Note: Logitech says it’s experiencing unprecedented demand for webcams these days. Indeed, the popular C920 HD Pro is currently back-ordered on major sites including and But if you or your customers are in a rush, it can be purchased at a premium on Amazon.

Lighting: Fiat lux

While a smart webcam can correct a multitude of visual sins, even the most sophisticated software controlled lens is but lowly aspirin when compared with the panacea of a well-placed light.

Even better, the right light doesn’t have to be expensive. Nor must it be big, hot or an electrical vampire.

Case in point: the QIAYA Selfie Light Ring. It’s a compact and rechargeable clip-on ring light that goes easily wherever a meeting happens to be.

QIAYA Selfie Light Ring

Qiaya clip-on light: keeping the shadows at bay

QIAYA’s light is also cheap, selling for less than $20 on Amazon. Yet it offers a rechargeable battery that can help save the planet. And 3 levels of brightness, so you can dial in the right level without having to hire a director of photography.

Why a circle of LEDs? The ring shape fits around just about any digital lens. This is a popular configuration because it helps maintain an even dispersion of light — even if you’re one of those people who bobs and weaves all through the weekly marketing meeting.

But the best reason to grab a decent light for Zoom meetings is this: Your customers will look way better than their co-workers. How can you put a price tag on that?

Sound: Now hear this

Bad sound can make a 20-minute virtual meeting feel like a nickel-tour through Dante’s Inferno.

“Now, if you burn your aplension t- djionehey, Yo.. (slience…) FIND THE PUTTING NICENESS! Crumberry thinkings. Everyone clear on that? Ok, moving on.”

Fortunately, there’s no need to repeat yourself. Instead, get a decent mic.

Any audio engineer will tell you that an affordable mic, if used wisely, will sound better than a $10,000 vintage Telefunken in the hands of an imbecile. In other words, you don’t have to spend a ton to sound good.

In fact, you can sound great with a simple, well-built USB mic like the Yeti Nano by Blue. It will help you achieve a clear, commanding tone that says (with style), “Let’s leave it at that, folks. I have a meeting with Bill Gates in 5 minutes.”

Yeti Nano mic

Yeti Nano mic: pay a little extra, reap big dividends

Yes, the Yeti costs as much as the Logitech webcam and QIAYA light ring combined. But that’s still shy of $100. And the value of not having to constantly repeat yourself? Priceless.

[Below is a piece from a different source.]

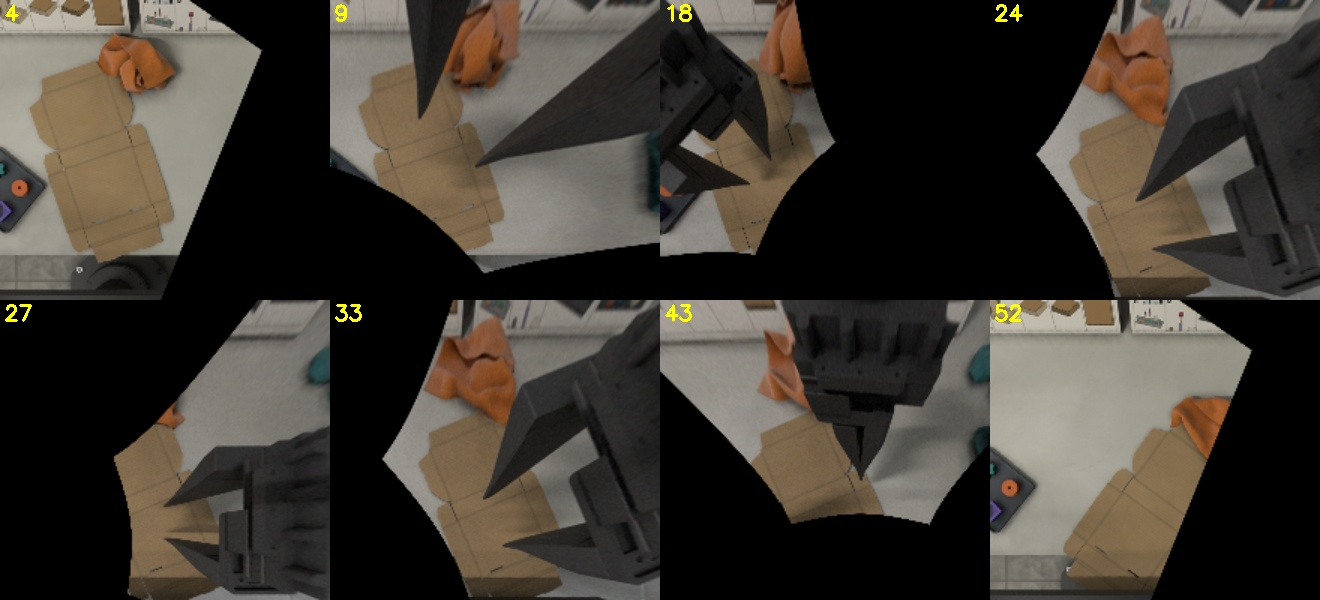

Also, as you hand the gift of great audio to your customer, tell them to keep the windscreen on the same plane as their chin, and to stay about 5 inches away. That will avoid those extra p-p-plosives and s-s-sibilants. The mic will do the rest.

Yes, it’s worth it

When it comes to gear for improving video meetings, your sales pitch can be simple. Better video can help create better video meetings. And since virtual meetings are the best we can do right now, we may as well get good at them.

Who knows, maybe raising the quality of our audio and video will help raise the quality of our discourse, too. Either way, extra hardware sales could help raise the level of your revenue.

That would look and sound good, wouldn’t it?